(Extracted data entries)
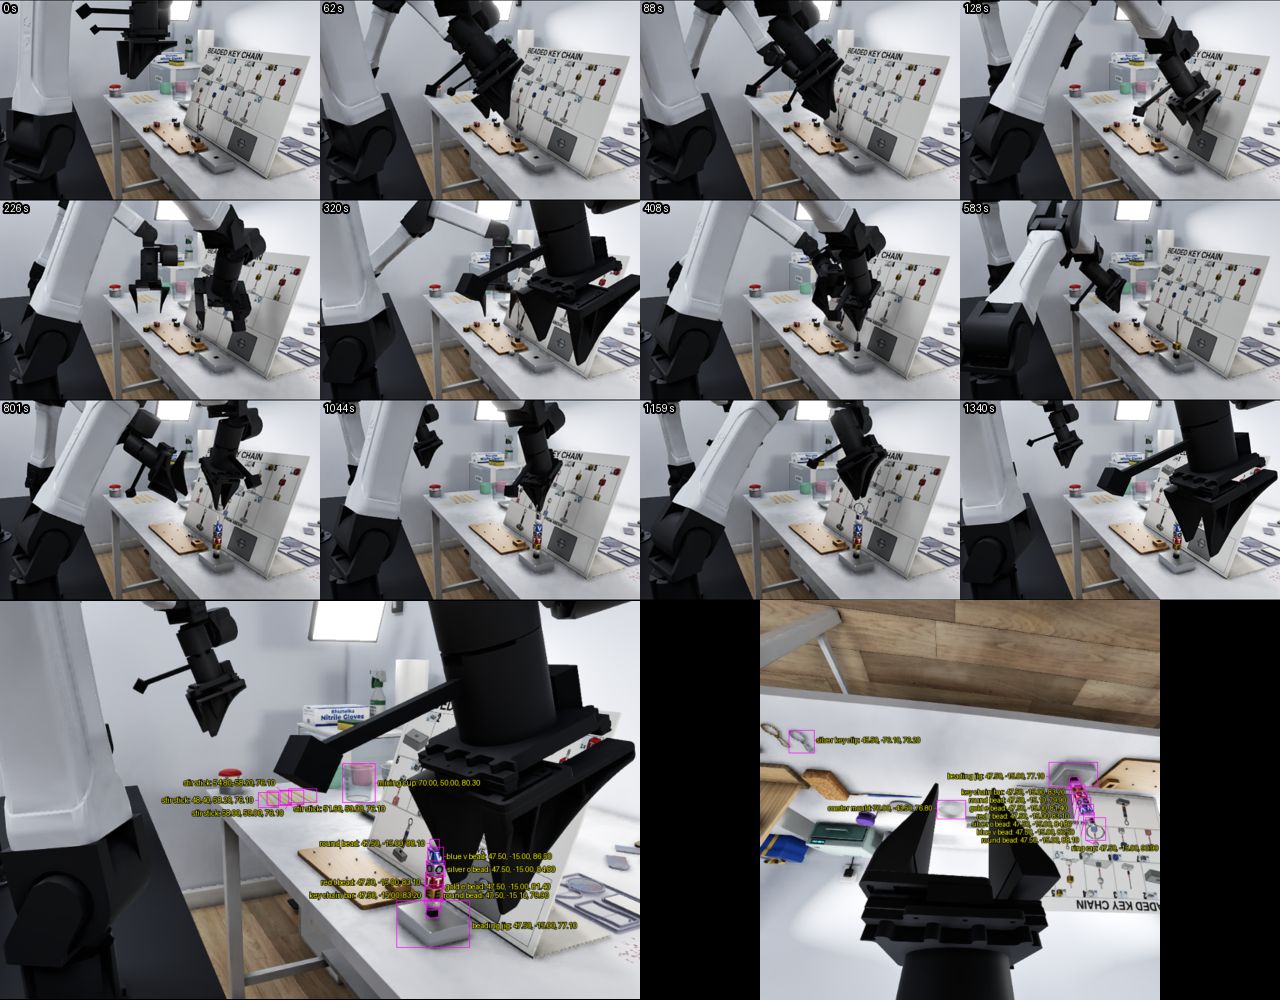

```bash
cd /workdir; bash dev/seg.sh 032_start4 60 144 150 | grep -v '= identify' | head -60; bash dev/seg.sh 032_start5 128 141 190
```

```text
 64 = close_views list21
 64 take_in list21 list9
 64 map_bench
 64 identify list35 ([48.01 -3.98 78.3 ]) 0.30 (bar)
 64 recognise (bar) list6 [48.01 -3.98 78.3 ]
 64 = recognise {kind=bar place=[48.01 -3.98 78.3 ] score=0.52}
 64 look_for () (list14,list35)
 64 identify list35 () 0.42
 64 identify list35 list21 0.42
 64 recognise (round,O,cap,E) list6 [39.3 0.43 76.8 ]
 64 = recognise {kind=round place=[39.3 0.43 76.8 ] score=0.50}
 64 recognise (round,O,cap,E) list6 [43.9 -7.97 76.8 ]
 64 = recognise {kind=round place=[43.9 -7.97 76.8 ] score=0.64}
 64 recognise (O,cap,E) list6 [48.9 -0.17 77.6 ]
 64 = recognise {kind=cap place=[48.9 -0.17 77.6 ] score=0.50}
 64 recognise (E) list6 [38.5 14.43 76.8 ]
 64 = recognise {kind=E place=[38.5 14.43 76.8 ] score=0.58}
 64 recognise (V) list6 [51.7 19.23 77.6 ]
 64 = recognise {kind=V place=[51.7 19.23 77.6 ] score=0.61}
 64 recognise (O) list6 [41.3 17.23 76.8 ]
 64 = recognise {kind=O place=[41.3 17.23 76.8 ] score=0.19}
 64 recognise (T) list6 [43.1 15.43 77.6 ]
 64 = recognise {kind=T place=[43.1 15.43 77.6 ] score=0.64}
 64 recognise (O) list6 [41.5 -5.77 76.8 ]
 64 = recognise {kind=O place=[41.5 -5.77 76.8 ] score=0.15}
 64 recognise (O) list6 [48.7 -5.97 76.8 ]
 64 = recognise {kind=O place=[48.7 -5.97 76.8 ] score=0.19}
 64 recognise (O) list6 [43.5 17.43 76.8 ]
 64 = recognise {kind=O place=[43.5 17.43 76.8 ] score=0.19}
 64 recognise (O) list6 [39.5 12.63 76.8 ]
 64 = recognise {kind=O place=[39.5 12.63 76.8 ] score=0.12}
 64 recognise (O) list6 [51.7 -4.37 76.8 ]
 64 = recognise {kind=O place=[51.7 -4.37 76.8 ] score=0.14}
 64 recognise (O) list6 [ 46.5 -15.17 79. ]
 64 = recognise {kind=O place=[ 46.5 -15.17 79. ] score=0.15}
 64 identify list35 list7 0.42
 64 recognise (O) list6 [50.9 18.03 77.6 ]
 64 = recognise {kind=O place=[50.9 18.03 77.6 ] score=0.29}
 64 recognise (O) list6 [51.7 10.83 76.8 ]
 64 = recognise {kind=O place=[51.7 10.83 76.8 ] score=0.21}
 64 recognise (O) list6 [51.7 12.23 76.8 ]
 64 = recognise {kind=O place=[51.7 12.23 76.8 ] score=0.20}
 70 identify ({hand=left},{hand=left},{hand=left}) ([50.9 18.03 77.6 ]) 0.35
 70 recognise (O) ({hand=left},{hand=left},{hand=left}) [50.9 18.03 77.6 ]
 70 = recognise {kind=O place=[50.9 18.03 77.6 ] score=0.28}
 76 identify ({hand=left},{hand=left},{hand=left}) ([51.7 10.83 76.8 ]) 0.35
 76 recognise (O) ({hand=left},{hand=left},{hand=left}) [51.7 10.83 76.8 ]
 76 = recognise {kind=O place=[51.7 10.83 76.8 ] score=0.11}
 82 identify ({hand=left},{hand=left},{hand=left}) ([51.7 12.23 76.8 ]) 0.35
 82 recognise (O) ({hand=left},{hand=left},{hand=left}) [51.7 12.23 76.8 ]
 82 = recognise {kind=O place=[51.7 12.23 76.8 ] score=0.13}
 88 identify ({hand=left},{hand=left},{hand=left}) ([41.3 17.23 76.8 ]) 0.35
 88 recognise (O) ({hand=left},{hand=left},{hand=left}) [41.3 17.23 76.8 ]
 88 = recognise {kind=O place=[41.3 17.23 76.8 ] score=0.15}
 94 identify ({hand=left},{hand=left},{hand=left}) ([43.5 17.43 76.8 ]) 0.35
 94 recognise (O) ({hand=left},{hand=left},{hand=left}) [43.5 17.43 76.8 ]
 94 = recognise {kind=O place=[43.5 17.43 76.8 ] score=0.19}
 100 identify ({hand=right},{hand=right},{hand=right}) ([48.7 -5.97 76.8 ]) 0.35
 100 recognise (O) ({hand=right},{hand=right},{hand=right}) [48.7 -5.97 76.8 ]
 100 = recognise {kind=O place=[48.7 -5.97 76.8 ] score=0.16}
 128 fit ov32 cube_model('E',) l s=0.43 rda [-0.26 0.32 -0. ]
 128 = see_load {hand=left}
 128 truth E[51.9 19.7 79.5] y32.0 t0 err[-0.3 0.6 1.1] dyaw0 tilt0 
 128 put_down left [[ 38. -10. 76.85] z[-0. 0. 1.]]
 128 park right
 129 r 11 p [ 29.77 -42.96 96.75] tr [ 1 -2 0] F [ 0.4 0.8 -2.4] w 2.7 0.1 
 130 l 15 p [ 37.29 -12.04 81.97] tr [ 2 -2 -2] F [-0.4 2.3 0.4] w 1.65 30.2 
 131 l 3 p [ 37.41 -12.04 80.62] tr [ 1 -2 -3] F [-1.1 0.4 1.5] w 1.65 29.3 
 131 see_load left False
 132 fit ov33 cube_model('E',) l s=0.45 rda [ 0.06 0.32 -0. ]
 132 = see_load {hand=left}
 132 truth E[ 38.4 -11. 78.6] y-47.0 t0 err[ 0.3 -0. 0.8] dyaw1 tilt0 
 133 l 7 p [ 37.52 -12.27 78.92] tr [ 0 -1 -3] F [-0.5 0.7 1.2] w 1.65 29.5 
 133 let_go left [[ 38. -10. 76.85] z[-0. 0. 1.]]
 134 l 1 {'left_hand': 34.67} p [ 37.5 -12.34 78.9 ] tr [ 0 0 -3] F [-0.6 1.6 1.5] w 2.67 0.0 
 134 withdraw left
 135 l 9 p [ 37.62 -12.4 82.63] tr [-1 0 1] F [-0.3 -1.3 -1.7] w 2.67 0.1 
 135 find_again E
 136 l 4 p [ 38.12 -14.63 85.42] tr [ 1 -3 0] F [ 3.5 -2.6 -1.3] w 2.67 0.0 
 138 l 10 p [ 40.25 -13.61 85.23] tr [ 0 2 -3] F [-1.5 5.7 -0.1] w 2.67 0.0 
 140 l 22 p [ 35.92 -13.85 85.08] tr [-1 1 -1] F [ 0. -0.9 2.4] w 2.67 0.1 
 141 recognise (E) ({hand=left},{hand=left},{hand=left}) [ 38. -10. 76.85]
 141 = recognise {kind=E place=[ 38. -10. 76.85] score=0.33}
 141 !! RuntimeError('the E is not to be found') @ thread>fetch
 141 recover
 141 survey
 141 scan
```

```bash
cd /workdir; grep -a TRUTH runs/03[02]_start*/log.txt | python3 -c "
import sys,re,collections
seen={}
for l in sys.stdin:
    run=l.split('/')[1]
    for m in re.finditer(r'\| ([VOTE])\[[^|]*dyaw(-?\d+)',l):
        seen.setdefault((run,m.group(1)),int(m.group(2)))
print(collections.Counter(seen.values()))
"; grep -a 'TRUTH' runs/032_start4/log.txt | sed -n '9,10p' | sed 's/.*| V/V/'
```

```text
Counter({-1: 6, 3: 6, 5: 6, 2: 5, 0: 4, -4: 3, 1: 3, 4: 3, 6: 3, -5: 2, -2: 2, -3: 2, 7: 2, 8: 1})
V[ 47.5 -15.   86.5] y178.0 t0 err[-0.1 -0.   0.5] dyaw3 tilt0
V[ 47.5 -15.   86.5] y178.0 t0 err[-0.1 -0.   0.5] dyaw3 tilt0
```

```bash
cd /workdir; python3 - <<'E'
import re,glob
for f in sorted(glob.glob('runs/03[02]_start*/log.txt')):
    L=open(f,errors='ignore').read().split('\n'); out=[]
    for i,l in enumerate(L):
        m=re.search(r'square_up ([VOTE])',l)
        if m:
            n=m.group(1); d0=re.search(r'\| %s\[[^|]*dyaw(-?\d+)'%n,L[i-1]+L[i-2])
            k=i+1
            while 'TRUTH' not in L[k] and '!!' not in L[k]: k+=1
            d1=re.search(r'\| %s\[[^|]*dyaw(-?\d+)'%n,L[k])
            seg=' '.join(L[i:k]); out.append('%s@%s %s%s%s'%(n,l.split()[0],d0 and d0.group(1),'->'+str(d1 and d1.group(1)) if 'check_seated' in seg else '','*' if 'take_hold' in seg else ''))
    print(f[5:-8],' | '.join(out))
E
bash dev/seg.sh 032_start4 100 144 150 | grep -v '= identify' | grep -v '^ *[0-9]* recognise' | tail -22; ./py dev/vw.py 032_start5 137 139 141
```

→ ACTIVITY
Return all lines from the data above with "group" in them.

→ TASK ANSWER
        seen.setdefault((run,m.group(1)),int(m.group(2)))
            n=m.group(1); d0=re.search(r'\| %s\[[^|]*dyaw(-?\d+)'%n,L[i-1]+L[i-2])
            seg=' '.join(L[i:k]); out.append('%s@%s %s%s%s'%(n,l.split()[0],d0 and d0.group(1),'->'+str(d1 and d1.group(1)) if 'check_seated' in seg else '','*' if 'take_hold' in seg else ''))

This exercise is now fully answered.